This is more work and involvement that a lone person is able to do. All the love in the world can't keep you going as a 24/7 caretaker. Your mom may live another 20+ years. Can you put your life on hold for that long? Will you be able to take care of her medical issues? If you have a job, there is no way you can just quit and expect the state to chip in. Even if they did... what will you do when your mother ultimately passes and you've been out of the work force for years? I don't know your age, but as an example: Say you're 45 and take care of your mom for 15 years. Unless you have a trust fund or big inheritance, you will have to go back to work at 60. Entering the work force again to support yourself after so long, and at an older age, is not going to go as you might hope. It's not fair, but unfortunately is how it is.

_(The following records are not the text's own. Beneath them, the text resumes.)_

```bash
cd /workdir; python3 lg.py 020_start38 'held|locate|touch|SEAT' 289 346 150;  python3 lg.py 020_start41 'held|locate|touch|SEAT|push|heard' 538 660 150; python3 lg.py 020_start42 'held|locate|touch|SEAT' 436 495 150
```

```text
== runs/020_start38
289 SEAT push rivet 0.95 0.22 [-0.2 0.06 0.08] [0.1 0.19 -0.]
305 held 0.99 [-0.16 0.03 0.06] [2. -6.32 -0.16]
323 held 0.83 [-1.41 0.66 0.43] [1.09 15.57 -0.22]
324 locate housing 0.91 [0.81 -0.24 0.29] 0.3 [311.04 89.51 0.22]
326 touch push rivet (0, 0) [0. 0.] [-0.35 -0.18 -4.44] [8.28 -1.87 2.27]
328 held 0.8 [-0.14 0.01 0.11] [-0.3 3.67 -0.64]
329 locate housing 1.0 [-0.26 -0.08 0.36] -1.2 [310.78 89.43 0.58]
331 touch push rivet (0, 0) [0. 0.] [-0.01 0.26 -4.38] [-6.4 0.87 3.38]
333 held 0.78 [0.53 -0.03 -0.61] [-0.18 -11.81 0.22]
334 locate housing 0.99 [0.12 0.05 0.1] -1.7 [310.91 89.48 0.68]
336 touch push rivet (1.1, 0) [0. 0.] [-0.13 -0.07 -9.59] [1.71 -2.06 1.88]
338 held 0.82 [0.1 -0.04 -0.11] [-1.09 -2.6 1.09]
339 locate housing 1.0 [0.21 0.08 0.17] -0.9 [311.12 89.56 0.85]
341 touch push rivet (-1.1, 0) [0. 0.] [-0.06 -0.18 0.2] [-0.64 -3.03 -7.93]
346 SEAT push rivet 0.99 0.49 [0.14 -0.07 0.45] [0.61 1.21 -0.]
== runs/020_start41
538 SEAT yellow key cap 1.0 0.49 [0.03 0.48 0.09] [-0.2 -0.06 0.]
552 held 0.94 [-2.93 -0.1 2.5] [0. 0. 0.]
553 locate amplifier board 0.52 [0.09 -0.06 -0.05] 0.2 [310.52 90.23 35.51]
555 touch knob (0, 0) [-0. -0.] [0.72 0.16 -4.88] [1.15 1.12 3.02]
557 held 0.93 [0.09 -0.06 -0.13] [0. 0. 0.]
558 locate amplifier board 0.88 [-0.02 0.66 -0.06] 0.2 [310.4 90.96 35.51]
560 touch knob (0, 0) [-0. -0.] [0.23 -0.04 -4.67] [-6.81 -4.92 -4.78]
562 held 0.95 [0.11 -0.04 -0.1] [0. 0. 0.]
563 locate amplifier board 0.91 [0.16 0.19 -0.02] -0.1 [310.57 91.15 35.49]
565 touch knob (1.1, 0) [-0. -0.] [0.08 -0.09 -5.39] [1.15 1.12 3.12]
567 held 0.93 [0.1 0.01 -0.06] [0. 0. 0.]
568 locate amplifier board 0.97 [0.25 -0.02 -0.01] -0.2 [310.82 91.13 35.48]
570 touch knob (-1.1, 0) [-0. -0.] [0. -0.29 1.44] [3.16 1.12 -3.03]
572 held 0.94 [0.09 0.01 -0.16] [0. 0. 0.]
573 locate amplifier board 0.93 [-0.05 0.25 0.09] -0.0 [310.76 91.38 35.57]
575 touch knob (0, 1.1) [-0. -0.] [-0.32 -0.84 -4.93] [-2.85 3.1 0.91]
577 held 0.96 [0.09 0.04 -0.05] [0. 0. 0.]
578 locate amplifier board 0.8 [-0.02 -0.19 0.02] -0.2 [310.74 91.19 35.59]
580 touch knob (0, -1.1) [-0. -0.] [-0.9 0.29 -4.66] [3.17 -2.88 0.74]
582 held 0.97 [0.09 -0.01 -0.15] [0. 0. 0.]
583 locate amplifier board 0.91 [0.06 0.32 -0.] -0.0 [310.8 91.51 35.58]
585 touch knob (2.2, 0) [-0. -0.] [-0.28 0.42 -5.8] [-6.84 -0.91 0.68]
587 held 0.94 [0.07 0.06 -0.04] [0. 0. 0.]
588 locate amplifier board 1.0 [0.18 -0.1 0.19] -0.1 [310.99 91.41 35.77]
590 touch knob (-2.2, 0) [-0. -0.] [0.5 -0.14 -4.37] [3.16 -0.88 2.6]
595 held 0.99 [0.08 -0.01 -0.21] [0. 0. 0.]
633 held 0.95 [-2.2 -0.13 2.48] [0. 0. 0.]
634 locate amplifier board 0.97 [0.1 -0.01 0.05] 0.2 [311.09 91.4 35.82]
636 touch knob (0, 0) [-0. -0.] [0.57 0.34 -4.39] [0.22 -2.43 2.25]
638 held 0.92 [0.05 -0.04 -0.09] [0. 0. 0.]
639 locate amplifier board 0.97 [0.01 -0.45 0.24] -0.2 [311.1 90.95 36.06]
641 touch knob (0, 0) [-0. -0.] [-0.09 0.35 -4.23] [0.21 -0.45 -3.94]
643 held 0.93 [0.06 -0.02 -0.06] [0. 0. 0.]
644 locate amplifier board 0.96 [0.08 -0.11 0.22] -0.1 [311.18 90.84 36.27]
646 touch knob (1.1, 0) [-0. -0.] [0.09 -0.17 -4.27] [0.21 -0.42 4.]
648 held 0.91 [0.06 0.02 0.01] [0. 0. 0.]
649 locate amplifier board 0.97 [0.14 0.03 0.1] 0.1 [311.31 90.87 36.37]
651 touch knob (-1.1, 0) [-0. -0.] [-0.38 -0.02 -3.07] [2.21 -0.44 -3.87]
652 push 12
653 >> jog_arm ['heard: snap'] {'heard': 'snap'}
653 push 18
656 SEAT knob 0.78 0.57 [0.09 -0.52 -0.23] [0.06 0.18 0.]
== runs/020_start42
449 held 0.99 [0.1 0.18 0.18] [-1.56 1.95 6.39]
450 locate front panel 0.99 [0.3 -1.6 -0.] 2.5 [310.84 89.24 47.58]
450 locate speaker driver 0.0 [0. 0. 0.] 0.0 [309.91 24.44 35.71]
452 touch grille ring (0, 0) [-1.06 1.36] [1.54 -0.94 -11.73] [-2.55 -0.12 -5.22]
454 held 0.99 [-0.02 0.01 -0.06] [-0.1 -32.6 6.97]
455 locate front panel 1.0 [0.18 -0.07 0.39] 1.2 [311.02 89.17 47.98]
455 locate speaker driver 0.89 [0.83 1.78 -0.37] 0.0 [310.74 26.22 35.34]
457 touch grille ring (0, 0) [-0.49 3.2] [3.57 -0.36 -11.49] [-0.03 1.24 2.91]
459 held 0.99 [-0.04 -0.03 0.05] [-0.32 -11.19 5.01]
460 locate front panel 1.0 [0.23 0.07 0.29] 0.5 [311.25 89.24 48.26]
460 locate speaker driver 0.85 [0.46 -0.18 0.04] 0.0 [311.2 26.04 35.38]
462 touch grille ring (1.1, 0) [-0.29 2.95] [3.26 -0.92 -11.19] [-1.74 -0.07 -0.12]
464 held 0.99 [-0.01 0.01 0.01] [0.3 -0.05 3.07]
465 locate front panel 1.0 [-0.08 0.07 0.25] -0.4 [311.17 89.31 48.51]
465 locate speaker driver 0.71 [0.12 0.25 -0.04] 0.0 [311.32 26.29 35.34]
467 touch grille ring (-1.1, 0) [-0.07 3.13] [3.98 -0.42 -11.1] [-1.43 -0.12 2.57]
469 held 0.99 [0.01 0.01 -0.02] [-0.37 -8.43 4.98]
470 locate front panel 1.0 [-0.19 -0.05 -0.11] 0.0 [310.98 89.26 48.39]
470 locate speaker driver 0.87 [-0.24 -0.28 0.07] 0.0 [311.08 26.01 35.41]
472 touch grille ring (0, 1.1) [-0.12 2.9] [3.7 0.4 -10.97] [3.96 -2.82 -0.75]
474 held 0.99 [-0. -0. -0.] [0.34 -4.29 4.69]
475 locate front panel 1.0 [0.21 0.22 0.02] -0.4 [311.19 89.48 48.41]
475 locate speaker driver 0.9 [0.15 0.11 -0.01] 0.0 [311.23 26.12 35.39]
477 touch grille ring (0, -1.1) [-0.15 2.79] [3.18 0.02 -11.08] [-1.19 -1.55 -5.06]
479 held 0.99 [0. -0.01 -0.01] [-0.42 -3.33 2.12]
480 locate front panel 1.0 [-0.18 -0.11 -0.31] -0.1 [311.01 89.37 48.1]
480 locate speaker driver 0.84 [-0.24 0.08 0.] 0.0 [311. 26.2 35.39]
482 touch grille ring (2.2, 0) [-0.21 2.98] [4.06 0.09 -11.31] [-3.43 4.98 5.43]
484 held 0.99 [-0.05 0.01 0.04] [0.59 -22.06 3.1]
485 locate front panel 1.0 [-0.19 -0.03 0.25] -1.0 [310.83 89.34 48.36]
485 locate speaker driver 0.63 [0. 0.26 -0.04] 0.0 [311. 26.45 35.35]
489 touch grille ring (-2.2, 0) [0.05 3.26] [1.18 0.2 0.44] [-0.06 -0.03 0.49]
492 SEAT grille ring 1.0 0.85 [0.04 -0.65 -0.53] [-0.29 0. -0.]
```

Awhile back I watched a show-- I've forgotten the name, but it was a '60 Minutes' type show-- about middle class poverty. One woman in her 50s decided to quit her nursing career to take care of her mother with cancer. She said she thought she could just jump right back in to a nursing job when the time came, since nurses are always needed. Unfortunately, even with experience and her education, she could barely get hired... new nursing grads in their 20s and 30s were getting the jobs instead. She fell into debt, had her car repossessed, and was facing homelessness. She said she never expected it to be like this, having to pretty much start over in her late 50s.

So many, if not most, of caregivers on here went into it with optimism. Many love their parents dearly. They never expected to be burned out, exhausted, broken, and financially strapped. We all tend to think we can love our way through these things sometimes. Please reconsider doing this.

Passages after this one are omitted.